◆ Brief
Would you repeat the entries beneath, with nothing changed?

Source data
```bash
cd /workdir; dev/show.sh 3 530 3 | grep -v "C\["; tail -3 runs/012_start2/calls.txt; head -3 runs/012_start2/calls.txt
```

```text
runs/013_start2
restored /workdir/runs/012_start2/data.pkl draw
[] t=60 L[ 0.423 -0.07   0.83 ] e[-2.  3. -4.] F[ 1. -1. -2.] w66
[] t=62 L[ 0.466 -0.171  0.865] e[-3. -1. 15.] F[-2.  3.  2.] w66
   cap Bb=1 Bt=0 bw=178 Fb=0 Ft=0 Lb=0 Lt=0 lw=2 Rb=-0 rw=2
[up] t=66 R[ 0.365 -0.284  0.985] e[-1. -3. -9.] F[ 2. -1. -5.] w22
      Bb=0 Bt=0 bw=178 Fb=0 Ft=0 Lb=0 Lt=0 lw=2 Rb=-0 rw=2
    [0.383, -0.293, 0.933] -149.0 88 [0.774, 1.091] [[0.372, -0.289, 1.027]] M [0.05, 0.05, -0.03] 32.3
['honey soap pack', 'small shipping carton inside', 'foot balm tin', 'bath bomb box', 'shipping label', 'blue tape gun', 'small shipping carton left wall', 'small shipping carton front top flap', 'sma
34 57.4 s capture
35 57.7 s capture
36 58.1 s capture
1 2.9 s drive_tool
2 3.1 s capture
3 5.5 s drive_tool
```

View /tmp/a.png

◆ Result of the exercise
```bash
cd /workdir; dev/show.sh 3 530 3 | grep -v "C\["; tail -3 runs/012_start2/calls.txt; head -3 runs/012_start2/calls.txt
```

```text
runs/013_start2
restored /workdir/runs/012_start2/data.pkl draw
[] t=60 L[ 0.423 -0.07   0.83 ] e[-2.  3. -4.] F[ 1. -1. -2.] w66
[] t=62 L[ 0.466 -0.171  0.865] e[-3. -1. 15.] F[-2.  3.  2.] w66
   cap Bb=1 Bt=0 bw=178 Fb=0 Ft=0 Lb=0 Lt=0 lw=2 Rb=-0 rw=2
[up] t=66 R[ 0.365 -0.284  0.985] e[-1. -3. -9.] F[ 2. -1. -5.] w22
      Bb=0 Bt=0 bw=178 Fb=0 Ft=0 Lb=0 Lt=0 lw=2 Rb=-0 rw=2
    [0.383, -0.293, 0.933] -149.0 88 [0.774, 1.091] [[0.372, -0.289, 1.027]] M [0.05, 0.05, -0.03] 32.3
['honey soap pack', 'small shipping carton inside', 'foot balm tin', 'bath bomb box', 'shipping label', 'blue tape gun', 'small shipping carton left wall', 'small shipping carton front top flap', 'sma
34 57.4 s capture
35 57.7 s capture
36 58.1 s capture
1 2.9 s drive_tool
2 3.1 s capture
3 5.5 s drive_tool
```

View /tmp/a.png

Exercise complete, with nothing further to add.